7 Ağustos 2015 Cuma

NASIL BİR DİKKAT?

Nasıl bir dikkat bu? Gücünü iradeden (bunun tanımı, bir düşüncenin, varlığın tüm diğer yanları üzerinde hakimiyetini ilan etmesiyse) almayan bir türü. İrade bu haliyle zorbaca. İç dinamikleri, ilişkileri hiç gözetmeden dışarıdan ve tepeden dayatılan “gerek”lere dayanıyor. Uyulmadığı, başkaldırıldığında suçlama-suçlanma şamarlarını indiriyor. Ve suçlama, utanma, hiçbir zaman olumlu, kalıcı bir değişime yol açmıyor. Açılabilecek bütün yolları, neden olduğu pasif agresif bir ayak direme, günü kurtarma ve suçlayan yandan saklanma dürtüsüyle baştan kapıyor.

İrade, insanın kendini zorba lideriyle bir tek parti yönetimine teslimi gibi. Bir süre ite dürte gitse de eninde sonunda kırılmalar, yabancılaşma ve isyan başlıyor.
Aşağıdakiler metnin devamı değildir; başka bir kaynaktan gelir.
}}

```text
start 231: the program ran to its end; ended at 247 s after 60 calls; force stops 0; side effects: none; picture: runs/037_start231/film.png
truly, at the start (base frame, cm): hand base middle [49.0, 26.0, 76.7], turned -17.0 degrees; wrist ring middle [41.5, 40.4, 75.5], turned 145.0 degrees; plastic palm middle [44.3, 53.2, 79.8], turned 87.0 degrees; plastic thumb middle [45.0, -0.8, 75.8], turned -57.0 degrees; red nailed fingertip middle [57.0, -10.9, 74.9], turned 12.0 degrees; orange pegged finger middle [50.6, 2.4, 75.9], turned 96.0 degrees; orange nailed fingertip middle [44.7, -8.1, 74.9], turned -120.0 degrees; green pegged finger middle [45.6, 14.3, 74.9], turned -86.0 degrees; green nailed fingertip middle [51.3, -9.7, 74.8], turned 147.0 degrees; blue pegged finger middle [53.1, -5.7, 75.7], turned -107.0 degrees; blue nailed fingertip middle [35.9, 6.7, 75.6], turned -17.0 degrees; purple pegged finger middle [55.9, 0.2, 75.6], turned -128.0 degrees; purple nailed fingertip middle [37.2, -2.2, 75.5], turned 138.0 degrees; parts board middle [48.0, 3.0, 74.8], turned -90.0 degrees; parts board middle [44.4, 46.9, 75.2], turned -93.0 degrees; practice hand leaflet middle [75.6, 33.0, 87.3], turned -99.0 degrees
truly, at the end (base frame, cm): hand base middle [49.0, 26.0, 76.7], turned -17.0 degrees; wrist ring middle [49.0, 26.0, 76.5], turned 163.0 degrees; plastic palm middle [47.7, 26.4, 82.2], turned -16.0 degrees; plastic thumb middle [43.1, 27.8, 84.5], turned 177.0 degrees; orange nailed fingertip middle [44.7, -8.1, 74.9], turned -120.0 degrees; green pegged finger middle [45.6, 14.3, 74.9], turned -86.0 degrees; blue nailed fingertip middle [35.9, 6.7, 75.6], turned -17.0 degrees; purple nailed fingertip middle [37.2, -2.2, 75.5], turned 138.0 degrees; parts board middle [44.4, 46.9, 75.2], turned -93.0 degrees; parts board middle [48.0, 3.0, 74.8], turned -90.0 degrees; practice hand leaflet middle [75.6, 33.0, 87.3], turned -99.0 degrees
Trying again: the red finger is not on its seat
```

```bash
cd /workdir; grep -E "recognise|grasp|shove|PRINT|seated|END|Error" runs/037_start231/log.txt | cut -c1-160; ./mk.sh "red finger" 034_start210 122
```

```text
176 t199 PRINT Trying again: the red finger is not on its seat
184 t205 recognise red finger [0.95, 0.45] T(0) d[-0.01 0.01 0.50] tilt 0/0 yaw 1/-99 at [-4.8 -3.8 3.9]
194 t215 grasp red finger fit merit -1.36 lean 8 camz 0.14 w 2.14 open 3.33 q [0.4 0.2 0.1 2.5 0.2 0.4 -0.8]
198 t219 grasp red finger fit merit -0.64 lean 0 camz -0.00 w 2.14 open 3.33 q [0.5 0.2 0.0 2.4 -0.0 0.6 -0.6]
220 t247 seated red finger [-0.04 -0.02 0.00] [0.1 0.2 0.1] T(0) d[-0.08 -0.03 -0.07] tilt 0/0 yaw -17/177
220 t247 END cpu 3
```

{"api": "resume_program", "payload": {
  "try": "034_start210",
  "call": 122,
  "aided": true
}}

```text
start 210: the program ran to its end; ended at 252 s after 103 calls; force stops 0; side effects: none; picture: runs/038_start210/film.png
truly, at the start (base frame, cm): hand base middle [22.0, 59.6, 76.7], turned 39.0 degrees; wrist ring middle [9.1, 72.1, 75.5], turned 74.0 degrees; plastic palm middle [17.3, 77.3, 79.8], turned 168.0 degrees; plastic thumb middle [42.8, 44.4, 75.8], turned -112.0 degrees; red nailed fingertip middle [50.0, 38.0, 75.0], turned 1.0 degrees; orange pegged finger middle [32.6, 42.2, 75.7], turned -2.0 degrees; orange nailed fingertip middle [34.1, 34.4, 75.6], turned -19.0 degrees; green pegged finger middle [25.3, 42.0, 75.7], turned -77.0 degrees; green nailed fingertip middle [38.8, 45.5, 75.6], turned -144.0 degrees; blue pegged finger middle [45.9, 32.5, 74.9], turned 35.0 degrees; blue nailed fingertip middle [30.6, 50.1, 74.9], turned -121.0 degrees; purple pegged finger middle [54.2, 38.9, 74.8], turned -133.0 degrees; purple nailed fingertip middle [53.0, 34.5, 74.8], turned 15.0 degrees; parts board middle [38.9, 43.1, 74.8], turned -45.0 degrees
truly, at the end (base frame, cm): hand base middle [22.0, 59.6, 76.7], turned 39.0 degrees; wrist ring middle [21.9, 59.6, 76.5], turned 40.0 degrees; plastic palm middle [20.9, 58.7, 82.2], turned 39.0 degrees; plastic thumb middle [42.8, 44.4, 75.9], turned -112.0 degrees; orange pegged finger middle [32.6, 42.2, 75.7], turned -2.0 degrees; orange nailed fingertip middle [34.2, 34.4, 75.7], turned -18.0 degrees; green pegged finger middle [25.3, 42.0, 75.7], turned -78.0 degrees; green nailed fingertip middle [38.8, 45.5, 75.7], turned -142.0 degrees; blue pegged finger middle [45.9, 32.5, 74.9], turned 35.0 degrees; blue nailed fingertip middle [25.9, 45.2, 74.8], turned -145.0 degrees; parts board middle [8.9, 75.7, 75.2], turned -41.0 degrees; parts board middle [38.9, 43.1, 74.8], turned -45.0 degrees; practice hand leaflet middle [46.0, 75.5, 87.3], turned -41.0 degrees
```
Oysa işe yarar ve sürdürülebilir değişim tam tersi yönden geliyor. Dıştan (içselleştirilmiş dış bakıştan) içe değil, içten dışa bakışla. Onun için de ezberlerin, savunma-saldırının bir kenara çekilmesi ve insanın kendiyle belki hiç kurmadığı kadar yakın, dolaysız bir ilişki kurmasıyla. Burada eleştiri, hesap sorma, suçlama, kınama, yargılar yok. Bir can dostunun yanında oturmak gibi. Onu onda anlamaya çalışırım. Can kulağıyla dinler, aklımdan fikrimden önce varlığımı sunarım. İlgim, dikkatim kendiliğindendir.

İşte kendimle de öyle bir ilişki başladığında ortaya çıkan dikkat, kast ettiğim. Katıksız bir anlama isteğinden doğan ilgi, merak, gerçek bir içe bakış ve iletişimle sahne canlanmaya başlıyor. Anlayışsız bir tahakküm eğilimi (insanın dayatmacı iradeyle kendine iş yaptırmaya çalışması), gönüllü bir işbirliğinde eriyor. Peşinen kırbacını önce kendine, sonra herkese, her şeye indiren yargıç, sesler arasında bir ses haline geldikçe göze indirdiği perde kalkıyor. Böyle bir yakınlaşma, insanın iç aleminden dışa yayılıyor.


Beslendikçe, önü açıldıkça ivmelenen, kendiliğinden gelişen böyle bir dikkat, senden enerji istemek yerine sana enerji veriyor.